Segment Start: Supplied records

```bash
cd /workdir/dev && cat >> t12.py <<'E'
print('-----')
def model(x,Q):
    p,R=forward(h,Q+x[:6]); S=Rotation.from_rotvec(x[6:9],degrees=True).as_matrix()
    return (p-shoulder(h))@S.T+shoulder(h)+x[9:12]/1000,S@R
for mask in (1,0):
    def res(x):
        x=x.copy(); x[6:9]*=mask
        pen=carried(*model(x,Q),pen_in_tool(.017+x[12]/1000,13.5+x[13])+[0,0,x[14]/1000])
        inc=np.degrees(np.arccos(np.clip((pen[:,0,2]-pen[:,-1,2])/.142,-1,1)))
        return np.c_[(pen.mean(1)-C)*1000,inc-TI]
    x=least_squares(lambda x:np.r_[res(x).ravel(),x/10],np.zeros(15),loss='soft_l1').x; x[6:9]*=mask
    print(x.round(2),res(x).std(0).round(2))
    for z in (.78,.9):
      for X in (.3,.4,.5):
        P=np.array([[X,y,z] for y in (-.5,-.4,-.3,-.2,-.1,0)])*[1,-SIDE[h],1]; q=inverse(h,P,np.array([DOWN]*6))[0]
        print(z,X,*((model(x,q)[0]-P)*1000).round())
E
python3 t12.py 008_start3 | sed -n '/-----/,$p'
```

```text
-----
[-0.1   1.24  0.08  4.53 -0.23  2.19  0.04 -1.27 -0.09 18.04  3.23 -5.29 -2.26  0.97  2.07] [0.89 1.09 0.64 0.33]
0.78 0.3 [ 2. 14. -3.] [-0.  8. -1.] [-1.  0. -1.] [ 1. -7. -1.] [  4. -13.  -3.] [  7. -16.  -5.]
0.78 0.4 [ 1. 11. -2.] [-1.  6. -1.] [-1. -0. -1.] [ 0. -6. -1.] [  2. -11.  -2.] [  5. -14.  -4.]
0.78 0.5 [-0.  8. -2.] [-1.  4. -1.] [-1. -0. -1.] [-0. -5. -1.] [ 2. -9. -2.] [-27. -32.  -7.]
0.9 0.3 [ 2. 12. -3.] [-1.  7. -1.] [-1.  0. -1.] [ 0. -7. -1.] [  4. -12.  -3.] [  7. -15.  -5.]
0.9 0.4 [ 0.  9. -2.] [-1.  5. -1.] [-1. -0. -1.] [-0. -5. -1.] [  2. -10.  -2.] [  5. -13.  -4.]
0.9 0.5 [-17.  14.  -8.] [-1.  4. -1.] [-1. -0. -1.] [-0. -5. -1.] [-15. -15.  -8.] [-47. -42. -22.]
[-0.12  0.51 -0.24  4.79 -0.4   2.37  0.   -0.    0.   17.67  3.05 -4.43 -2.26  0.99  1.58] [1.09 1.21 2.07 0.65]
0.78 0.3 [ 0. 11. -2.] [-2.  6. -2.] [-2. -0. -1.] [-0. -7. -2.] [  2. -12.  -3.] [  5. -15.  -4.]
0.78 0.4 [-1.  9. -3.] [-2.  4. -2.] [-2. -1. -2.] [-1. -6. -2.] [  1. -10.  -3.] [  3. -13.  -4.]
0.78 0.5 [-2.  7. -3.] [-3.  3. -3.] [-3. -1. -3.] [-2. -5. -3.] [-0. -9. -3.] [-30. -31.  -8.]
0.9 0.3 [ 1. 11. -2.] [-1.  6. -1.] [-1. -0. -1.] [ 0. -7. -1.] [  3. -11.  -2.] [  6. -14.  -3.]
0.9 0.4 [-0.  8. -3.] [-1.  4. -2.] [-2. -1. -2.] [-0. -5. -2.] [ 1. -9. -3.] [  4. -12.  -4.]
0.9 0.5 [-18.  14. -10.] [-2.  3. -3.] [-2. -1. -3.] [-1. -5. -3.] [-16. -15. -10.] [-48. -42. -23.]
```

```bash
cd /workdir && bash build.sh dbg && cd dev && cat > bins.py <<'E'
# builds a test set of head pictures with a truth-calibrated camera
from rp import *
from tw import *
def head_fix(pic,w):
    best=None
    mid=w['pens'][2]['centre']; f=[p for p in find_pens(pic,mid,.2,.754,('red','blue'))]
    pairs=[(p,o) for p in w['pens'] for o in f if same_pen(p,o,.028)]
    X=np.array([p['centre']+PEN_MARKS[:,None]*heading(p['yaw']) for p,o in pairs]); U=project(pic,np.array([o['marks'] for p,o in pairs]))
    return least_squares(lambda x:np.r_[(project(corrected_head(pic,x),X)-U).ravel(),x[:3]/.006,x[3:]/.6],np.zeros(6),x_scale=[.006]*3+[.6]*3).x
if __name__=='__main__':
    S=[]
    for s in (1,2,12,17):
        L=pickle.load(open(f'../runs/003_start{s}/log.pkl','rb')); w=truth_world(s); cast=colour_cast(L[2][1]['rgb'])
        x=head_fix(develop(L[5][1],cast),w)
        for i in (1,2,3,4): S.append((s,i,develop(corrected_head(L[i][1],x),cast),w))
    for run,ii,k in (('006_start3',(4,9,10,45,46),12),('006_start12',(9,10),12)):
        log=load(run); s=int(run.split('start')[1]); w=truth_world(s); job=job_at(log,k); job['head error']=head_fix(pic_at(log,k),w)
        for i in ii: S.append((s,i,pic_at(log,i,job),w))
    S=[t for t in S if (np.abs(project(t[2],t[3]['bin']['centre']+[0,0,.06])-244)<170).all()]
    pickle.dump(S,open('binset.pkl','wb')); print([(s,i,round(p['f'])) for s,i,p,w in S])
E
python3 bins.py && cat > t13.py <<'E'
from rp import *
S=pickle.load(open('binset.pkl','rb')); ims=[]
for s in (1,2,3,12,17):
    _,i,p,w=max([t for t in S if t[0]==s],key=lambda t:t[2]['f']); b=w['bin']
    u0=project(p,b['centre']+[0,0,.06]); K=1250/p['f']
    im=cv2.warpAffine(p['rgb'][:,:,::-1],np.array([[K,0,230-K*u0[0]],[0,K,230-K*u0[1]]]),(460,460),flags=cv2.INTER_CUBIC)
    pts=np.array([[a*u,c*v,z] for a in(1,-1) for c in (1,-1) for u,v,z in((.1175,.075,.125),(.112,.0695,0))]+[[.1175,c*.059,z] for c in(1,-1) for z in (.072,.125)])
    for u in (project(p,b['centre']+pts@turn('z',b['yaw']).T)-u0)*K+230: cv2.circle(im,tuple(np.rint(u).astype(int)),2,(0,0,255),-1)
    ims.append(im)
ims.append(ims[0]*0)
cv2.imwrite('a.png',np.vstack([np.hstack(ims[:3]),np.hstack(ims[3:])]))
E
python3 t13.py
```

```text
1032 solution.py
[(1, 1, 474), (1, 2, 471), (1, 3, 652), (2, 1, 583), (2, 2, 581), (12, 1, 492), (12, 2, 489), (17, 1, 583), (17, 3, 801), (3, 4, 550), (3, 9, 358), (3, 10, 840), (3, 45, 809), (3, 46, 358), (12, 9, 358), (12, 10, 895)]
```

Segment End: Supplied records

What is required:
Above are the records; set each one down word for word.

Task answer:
```bash
cd /workdir/dev && cat >> t12.py <<'E'
print('-----')
def model(x,Q):
    p,R=forward(h,Q+x[:6]); S=Rotation.from_rotvec(x[6:9],degrees=True).as_matrix()
    return (p-shoulder(h))@S.T+shoulder(h)+x[9:12]/1000,S@R
for mask in (1,0):
    def res(x):
        x=x.copy(); x[6:9]*=mask
        pen=carried(*model(x,Q),pen_in_tool(.017+x[12]/1000,13.5+x[13])+[0,0,x[14]/1000])
        inc=np.degrees(np.arccos(np.clip((pen[:,0,2]-pen[:,-1,2])/.142,-1,1)))
        return np.c_[(pen.mean(1)-C)*1000,inc-TI]
    x=least_squares(lambda x:np.r_[res(x).ravel(),x/10],np.zeros(15),loss='soft_l1').x; x[6:9]*=mask
    print(x.round(2),res(x).std(0).round(2))
    for z in (.78,.9):
      for X in (.3,.4,.5):
        P=np.array([[X,y,z] for y in (-.5,-.4,-.3,-.2,-.1,0)])*[1,-SIDE[h],1]; q=inverse(h,P,np.array([DOWN]*6))[0]
        print(z,X,*((model(x,q)[0]-P)*1000).round())
E
python3 t12.py 008_start3 | sed -n '/-----/,$p'
```

```text
-----
[-0.1   1.24  0.08  4.53 -0.23  2.19  0.04 -1.27 -0.09 18.04  3.23 -5.29 -2.26  0.97  2.07] [0.89 1.09 0.64 0.33]
0.78 0.3 [ 2. 14. -3.] [-0.  8. -1.] [-1.  0. -1.] [ 1. -7. -1.] [  4. -13.  -3.] [  7. -16.  -5.]
0.78 0.4 [ 1. 11. -2.] [-1.  6. -1.] [-1. -0. -1.] [ 0. -6. -1.] [  2. -11.  -2.] [  5. -14.  -4.]
0.78 0.5 [-0.  8. -2.] [-1.  4. -1.] [-1. -0. -1.] [-0. -5. -1.] [ 2. -9. -2.] [-27. -32.  -7.]
0.9 0.3 [ 2. 12. -3.] [-1.  7. -1.] [-1.  0. -1.] [ 0. -7. -1.] [  4. -12.  -3.] [  7. -15.  -5.]
0.9 0.4 [ 0.  9. -2.] [-1.  5. -1.] [-1. -0. -1.] [-0. -5. -1.] [  2. -10.  -2.] [  5. -13.  -4.]
0.9 0.5 [-17.  14.  -8.] [-1.  4. -1.] [-1. -0. -1.] [-0. -5. -1.] [-15. -15.  -8.] [-47. -42. -22.]
[-0.12  0.51 -0.24  4.79 -0.4   2.37  0.   -0.    0.   17.67  3.05 -4.43 -2.26  0.99  1.58] [1.09 1.21 2.07 0.65]
0.78 0.3 [ 0. 11. -2.] [-2.  6. -2.] [-2. -0. -1.] [-0. -7. -2.] [  2. -12.  -3.] [  5. -15.  -4.]
0.78 0.4 [-1.  9. -3.] [-2.  4. -2.] [-2. -1. -2.] [-1. -6. -2.] [  1. -10.  -3.] [  3. -13.  -4.]
0.78 0.5 [-2.  7. -3.] [-3.  3. -3.] [-3. -1. -3.] [-2. -5. -3.] [-0. -9. -3.] [-30. -31.  -8.]
0.9 0.3 [ 1. 11. -2.] [-1.  6. -1.] [-1. -0. -1.] [ 0. -7. -1.] [  3. -11.  -2.] [  6. -14.  -3.]
0.9 0.4 [-0.  8. -3.] [-1.  4. -2.] [-2. -1. -2.] [-0. -5. -2.] [ 1. -9. -3.] [  4. -12.  -4.]
0.9 0.5 [-18.  14. -10.] [-2.  3. -3.] [-2. -1. -3.] [-1. -5. -3.] [-16. -15. -10.] [-48. -42. -23.]
```

```bash
cd /workdir && bash build.sh dbg && cd dev && cat > bins.py <<'E'
# builds a test set of head pictures with a truth-calibrated camera
from rp import *
from tw import *
def head_fix(pic,w):
    best=None
    mid=w['pens'][2]['centre']; f=[p for p in find_pens(pic,mid,.2,.754,('red','blue'))]
    pairs=[(p,o) for p in w['pens'] for o in f if same_pen(p,o,.028)]
    X=np.array([p['centre']+PEN_MARKS[:,None]*heading(p['yaw']) for p,o in pairs]); U=project(pic,np.array([o['marks'] for p,o in pairs]))
    return least_squares(lambda x:np.r_[(project(corrected_head(pic,x),X)-U).ravel(),x[:3]/.006,x[3:]/.6],np.zeros(6),x_scale=[.006]*3+[.6]*3).x
if __name__=='__main__':
    S=[]
    for s in (1,2,12,17):
        L=pickle.load(open(f'../runs/003_start{s}/log.pkl','rb')); w=truth_world(s); cast=colour_cast(L[2][1]['rgb'])
        x=head_fix(develop(L[5][1],cast),w)
        for i in (1,2,3,4): S.append((s,i,develop(corrected_head(L[i][1],x),cast),w))
    for run,ii,k in (('006_start3',(4,9,10,45,46),12),('006_start12',(9,10),12)):
        log=load(run); s=int(run.split('start')[1]); w=truth_world(s); job=job_at(log,k); job['head error']=head_fix(pic_at(log,k),w)
        for i in ii: S.append((s,i,pic_at(log,i,job),w))
    S=[t for t in S if (np.abs(project(t[2],t[3]['bin']['centre']+[0,0,.06])-244)<170).all()]
    pickle.dump(S,open('binset.pkl','wb')); print([(s,i,round(p['f'])) for s,i,p,w in S])
E
python3 bins.py && cat > t13.py <<'E'
from rp import *
S=pickle.load(open('binset.pkl','rb')); ims=[]
for s in (1,2,3,12,17):
    _,i,p,w=max([t for t in S if t[0]==s],key=lambda t:t[2]['f']); b=w['bin']
    u0=project(p,b['centre']+[0,0,.06]); K=1250/p['f']
    im=cv2.warpAffine(p['rgb'][:,:,::-1],np.array([[K,0,230-K*u0[0]],[0,K,230-K*u0[1]]]),(460,460),flags=cv2.INTER_CUBIC)
    pts=np.array([[a*u,c*v,z] for a in(1,-1) for c in (1,-1) for u,v,z in((.1175,.075,.125),(.112,.0695,0))]+[[.1175,c*.059,z] for c in(1,-1) for z in (.072,.125)])
    for u in (project(p,b['centre']+pts@turn('z',b['yaw']).T)-u0)*K+230: cv2.circle(im,tuple(np.rint(u).astype(int)),2,(0,0,255),-1)
    ims.append(im)
ims.append(ims[0]*0)
cv2.imwrite('a.png',np.vstack([np.hstack(ims[:3]),np.hstack(ims[3:])]))
E
python3 t13.py
```

```text
1032 solution.py
[(1, 1, 474), (1, 2, 471), (1, 3, 652), (2, 1, 583), (2, 2, 581), (12, 1, 492), (12, 2, 489), (17, 1, 583), (17, 3, 801), (3, 4, 550), (3, 9, 358), (3, 10, 840), (3, 45, 809), (3, 46, 358), (12, 9, 358), (12, 10, 895)]
```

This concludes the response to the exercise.